Az önce gösterildiği gibi IL-22 td-Domates farelerinden tek dalak hücreli süspansiyonları hazırladıktan sonra. Hücreleri steril PBS'de mililitre konsantrasyonunda bir kez 10 ila yedinci hücrelerde yeniden süspanse edin ve CD4 pozitif T hücrelerini saflaştırmak için fare CD4 hücre negatif izolasyon yöntemini kullanın. Daha sonra, T hücrelerini dört santigrat derecede 30 dakika boyunca anti-CD4 ve anti-CD45RB antikorları ile etiketleyin.
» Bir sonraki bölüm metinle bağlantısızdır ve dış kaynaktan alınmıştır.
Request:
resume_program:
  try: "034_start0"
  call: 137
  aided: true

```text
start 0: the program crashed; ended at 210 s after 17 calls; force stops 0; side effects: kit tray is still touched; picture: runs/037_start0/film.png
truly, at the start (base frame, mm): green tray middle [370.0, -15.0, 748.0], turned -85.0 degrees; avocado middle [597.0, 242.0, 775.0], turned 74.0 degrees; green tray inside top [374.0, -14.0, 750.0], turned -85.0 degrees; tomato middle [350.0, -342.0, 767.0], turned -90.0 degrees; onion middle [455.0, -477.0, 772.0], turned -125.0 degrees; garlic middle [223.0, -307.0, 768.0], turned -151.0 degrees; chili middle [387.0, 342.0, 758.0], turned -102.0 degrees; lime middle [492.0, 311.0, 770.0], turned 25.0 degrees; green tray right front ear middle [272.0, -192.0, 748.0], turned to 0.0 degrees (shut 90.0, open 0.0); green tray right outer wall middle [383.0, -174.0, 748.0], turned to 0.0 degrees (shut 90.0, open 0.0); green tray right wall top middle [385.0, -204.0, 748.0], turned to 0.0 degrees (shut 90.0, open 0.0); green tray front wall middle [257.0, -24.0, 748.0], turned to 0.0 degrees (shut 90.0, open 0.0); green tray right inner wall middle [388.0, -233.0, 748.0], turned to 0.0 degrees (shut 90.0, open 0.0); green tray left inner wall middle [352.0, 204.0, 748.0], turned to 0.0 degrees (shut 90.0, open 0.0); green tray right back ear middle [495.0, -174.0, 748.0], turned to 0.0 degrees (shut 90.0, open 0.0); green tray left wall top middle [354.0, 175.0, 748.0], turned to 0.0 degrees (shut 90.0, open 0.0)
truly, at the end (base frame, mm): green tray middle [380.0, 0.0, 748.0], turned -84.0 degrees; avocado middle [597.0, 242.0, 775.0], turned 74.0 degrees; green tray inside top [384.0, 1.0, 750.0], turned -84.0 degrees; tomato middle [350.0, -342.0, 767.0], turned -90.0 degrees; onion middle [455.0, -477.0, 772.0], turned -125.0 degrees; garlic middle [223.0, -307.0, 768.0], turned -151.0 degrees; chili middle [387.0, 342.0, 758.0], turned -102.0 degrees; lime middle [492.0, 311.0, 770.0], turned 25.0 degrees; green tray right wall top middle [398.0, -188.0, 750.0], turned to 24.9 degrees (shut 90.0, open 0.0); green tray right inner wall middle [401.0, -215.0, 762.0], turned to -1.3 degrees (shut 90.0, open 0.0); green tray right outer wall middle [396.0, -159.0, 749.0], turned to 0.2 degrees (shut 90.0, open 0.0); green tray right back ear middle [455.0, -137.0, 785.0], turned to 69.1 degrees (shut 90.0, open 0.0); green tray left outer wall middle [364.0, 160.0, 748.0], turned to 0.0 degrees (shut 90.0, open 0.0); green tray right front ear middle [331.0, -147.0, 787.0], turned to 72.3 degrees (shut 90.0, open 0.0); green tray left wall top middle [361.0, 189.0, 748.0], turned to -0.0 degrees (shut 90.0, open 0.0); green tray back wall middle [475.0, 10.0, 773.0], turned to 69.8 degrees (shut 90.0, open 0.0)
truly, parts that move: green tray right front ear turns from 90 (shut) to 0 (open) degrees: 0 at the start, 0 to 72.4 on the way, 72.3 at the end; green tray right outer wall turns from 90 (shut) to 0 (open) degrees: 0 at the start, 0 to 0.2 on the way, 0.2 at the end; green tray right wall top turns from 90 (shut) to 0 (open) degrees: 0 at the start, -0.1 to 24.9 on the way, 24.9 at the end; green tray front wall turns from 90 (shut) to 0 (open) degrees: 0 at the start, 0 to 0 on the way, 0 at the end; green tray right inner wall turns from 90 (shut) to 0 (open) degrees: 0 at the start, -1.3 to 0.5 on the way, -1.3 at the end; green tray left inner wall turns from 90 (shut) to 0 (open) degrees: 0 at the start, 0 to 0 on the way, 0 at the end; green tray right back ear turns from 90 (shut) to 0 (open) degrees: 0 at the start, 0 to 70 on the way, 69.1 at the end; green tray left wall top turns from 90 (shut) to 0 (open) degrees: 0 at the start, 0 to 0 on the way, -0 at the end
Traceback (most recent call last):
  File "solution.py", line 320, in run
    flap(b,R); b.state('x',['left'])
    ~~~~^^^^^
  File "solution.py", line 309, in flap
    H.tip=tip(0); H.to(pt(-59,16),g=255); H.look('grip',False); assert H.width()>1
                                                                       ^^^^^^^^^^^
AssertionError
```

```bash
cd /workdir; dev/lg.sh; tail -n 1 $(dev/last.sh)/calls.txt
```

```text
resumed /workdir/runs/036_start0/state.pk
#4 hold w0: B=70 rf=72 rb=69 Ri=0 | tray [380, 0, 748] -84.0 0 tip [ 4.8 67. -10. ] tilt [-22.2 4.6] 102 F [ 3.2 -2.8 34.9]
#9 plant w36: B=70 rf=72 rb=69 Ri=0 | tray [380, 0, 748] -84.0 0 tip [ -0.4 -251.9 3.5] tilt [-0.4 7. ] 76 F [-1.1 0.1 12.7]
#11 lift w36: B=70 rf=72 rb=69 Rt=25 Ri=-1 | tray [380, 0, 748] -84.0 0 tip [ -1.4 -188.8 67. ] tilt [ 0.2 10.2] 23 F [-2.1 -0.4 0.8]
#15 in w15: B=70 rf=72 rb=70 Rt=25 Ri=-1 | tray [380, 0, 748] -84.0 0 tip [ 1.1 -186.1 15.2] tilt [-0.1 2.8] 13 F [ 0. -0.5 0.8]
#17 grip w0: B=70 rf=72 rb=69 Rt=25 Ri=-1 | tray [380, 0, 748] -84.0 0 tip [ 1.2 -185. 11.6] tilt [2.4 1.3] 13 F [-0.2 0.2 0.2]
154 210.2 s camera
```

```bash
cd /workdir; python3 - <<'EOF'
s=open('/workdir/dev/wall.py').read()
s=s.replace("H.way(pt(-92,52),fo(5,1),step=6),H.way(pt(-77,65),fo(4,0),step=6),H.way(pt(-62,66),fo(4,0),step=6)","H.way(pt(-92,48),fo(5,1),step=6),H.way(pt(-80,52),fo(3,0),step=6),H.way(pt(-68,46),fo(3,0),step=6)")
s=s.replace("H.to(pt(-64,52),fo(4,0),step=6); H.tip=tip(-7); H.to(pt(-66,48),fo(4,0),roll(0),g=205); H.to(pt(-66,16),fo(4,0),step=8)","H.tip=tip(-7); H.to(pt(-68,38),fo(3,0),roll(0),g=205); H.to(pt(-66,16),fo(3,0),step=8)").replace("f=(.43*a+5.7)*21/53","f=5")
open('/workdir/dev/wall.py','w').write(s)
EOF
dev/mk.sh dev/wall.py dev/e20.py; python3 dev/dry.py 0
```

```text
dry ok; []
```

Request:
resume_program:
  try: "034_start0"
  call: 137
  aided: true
İnkübasyonun sonunda, hücreleri santrifüjleme ile toplayın ve ardından FBS ile takviye edilmiş iki mililitre PBS'de bir yıkama yapın. Yıkanmış peleti bir mililitre taze PBS ve FBS içinde yeniden süspanse edin ve etiketli T hücrelerini CD4 ve CD45RB birlikte ekspresyonlarına göre akış sitometrisi ile sıralayın. Tüm hücreler sıralandığında, bunları santrifüjleme ile toplayın ve hücrelerin RAG1 nakavt fare alıcılarına enjeksiyonu için peleti steril PBS'de mililitre başına 10 ila altı hücre konsantrasyonunda bir kez yeniden süspanse edin.

Murin IL-22 raportörünü oluşturmak için, aynı zamanda pozitif bir seçim markörü ve bir kloramfenikol antibiyotik direnç geni içeren IL-22 çekirgesini taşıyan bakteriyel bir yapay kromozomu modifiye etmek için transgen yeniden birleştirme kullanıldı. tdToma'yı ekson1'e soktuktan sonra, sinyal peptit dizisi bozuldu, tdTomato raportörünü IL-22 eksprese eden hücrelerin içine hapsetti ve akış sitometrisi ile tespit edilmelerini ve izolasyonlarını sağladı. IL-22 raportörlerinin doğruluğunu test etmek için, in vitro olarak üretilen splenositler, hem akış sitometrisi hem de floresan mikroskobu ile görülebilen IL-22 tdTomato ekspresyonu ile Th22 veya nötr koşullar altında kültürlenebilir.

İn vivo, IL-22 raportörleri, homeostatik koşullar altında farklı fare dokularında tespit edildi, sinyalin çoğu bağırsaktan gelen lamina propria hücrelerinde gözlendi, ancak aksiller lenf nodu, dalak veya timusta gözlenmedi. Raportör CD4 pozitif CD45RB yüksek T hücrelerinin RAG1 nakavt farelere aktarılmasıyla indüklenen bir fare kolit modelinde, tdTomato raportörleri ilk olarak mezenterik lenf düğümlerinde görselleştirilir, ancak nihai birikimleri distal ince bağırsak ve kolon dokularının lamina propriasında görülür. Bu prosedürü denerken, doğru BAC klonunu seçmeyi unutmamak önemlidir.

Bu prosedürü takiben, IL-22'nin konak savunması ve doku onarımındaki rolü hakkında ek soruları yanıtlamak için bu raportör fare kullanılarak akciğer veya cilt enfeksiyonu modellerinin oluşturulması gibi diğer yöntemler gerçekleştirilebilir. Geliştirildikten sonra, bu teknik, immünoloji alanındaki araştırmacıların, bunun gibi bir fare modeli kullanarak düşük bir ifade gösteren salgılanan proteinlerin işlevini keşfetmelerinin yolunu açtı. Bu videoyu izledikten sonra, transgenik bir raportör farenin nasıl oluşturulacağını ve IL-22 raportör genlerinin in vitro ve in vivo olarak nasıl tanımlanacağını iyi anlamış olmalısınız.